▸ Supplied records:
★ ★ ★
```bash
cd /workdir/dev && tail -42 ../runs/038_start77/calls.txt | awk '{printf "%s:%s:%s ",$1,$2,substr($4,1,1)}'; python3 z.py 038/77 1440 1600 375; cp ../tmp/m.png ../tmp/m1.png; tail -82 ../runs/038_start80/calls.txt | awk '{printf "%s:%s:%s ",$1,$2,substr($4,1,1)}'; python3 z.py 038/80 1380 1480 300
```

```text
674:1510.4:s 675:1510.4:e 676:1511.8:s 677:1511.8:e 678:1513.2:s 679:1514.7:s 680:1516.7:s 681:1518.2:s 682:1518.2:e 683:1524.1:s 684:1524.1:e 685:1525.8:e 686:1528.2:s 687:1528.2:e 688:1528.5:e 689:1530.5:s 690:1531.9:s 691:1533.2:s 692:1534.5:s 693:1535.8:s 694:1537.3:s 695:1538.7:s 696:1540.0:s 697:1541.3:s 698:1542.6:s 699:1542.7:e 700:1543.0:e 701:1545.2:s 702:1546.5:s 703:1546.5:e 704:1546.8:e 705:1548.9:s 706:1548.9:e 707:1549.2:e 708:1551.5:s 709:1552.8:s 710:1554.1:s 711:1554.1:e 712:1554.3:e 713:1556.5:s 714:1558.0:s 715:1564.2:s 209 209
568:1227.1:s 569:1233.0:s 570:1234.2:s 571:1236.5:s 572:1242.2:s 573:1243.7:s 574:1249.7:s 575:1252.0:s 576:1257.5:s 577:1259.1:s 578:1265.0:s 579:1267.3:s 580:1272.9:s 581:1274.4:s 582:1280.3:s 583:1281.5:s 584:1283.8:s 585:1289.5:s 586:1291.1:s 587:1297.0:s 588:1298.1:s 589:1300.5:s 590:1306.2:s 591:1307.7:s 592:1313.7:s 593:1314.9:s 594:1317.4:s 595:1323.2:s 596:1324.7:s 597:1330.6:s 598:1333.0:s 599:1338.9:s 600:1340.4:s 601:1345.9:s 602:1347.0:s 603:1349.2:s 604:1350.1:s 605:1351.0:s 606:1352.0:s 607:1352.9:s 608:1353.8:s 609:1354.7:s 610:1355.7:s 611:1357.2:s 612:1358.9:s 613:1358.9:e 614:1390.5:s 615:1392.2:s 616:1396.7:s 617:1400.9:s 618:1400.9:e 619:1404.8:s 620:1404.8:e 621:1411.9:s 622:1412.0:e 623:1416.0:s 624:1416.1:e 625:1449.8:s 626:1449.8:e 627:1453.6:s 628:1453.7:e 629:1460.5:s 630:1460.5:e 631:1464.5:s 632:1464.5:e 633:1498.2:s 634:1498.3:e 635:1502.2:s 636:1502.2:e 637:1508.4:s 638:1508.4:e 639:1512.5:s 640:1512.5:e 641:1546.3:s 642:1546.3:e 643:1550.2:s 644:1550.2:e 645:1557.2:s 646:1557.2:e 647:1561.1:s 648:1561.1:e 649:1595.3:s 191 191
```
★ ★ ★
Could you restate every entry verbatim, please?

```bash
cd /workdir/dev && tail -42 ../runs/038_start77/calls.txt | awk '{printf "%s:%s:%s ",$1,$2,substr($4,1,1)}'; python3 z.py 038/77 1440 1600 375; cp ../tmp/m.png ../tmp/m1.png; tail -82 ../runs/038_start80/calls.txt | awk '{printf "%s:%s:%s ",$1,$2,substr($4,1,1)}'; python3 z.py 038/80 1380 1480 300
```

```text
674:1510.4:s 675:1510.4:e 676:1511.8:s 677:1511.8:e 678:1513.2:s 679:1514.7:s 680:1516.7:s 681:1518.2:s 682:1518.2:e 683:1524.1:s 684:1524.1:e 685:1525.8:e 686:1528.2:s 687:1528.2:e 688:1528.5:e 689:1530.5:s 690:1531.9:s 691:1533.2:s 692:1534.5:s 693:1535.8:s 694:1537.3:s 695:1538.7:s 696:1540.0:s 697:1541.3:s 698:1542.6:s 699:1542.7:e 700:1543.0:e 701:1545.2:s 702:1546.5:s 703:1546.5:e 704:1546.8:e 705:1548.9:s 706:1548.9:e 707:1549.2:e 708:1551.5:s 709:1552.8:s 710:1554.1:s 711:1554.1:e 712:1554.3:e 713:1556.5:s 714:1558.0:s 715:1564.2:s 209 209
568:1227.1:s 569:1233.0:s 570:1234.2:s 571:1236.5:s 572:1242.2:s 573:1243.7:s 574:1249.7:s 575:1252.0:s 576:1257.5:s 577:1259.1:s 578:1265.0:s 579:1267.3:s 580:1272.9:s 581:1274.4:s 582:1280.3:s 583:1281.5:s 584:1283.8:s 585:1289.5:s 586:1291.1:s 587:1297.0:s 588:1298.1:s 589:1300.5:s 590:1306.2:s 591:1307.7:s 592:1313.7:s 593:1314.9:s 594:1317.4:s 595:1323.2:s 596:1324.7:s 597:1330.6:s 598:1333.0:s 599:1338.9:s 600:1340.4:s 601:1345.9:s 602:1347.0:s 603:1349.2:s 604:1350.1:s 605:1351.0:s 606:1352.0:s 607:1352.9:s 608:1353.8:s 609:1354.7:s 610:1355.7:s 611:1357.2:s 612:1358.9:s 613:1358.9:e 614:1390.5:s 615:1392.2:s 616:1396.7:s 617:1400.9:s 618:1400.9:e 619:1404.8:s 620:1404.8:e 621:1411.9:s 622:1412.0:e 623:1416.0:s 624:1416.1:e 625:1449.8:s 626:1449.8:e 627:1453.6:s 628:1453.7:e 629:1460.5:s 630:1460.5:e 631:1464.5:s 632:1464.5:e 633:1498.2:s 634:1498.3:e 635:1502.2:s 636:1502.2:e 637:1508.4:s 638:1508.4:e 639:1512.5:s 640:1512.5:e 641:1546.3:s 642:1546.3:e 643:1550.2:s 644:1550.2:e 645:1557.2:s 646:1557.2:e 647:1561.1:s 648:1561.1:e 649:1595.3:s 191 191
```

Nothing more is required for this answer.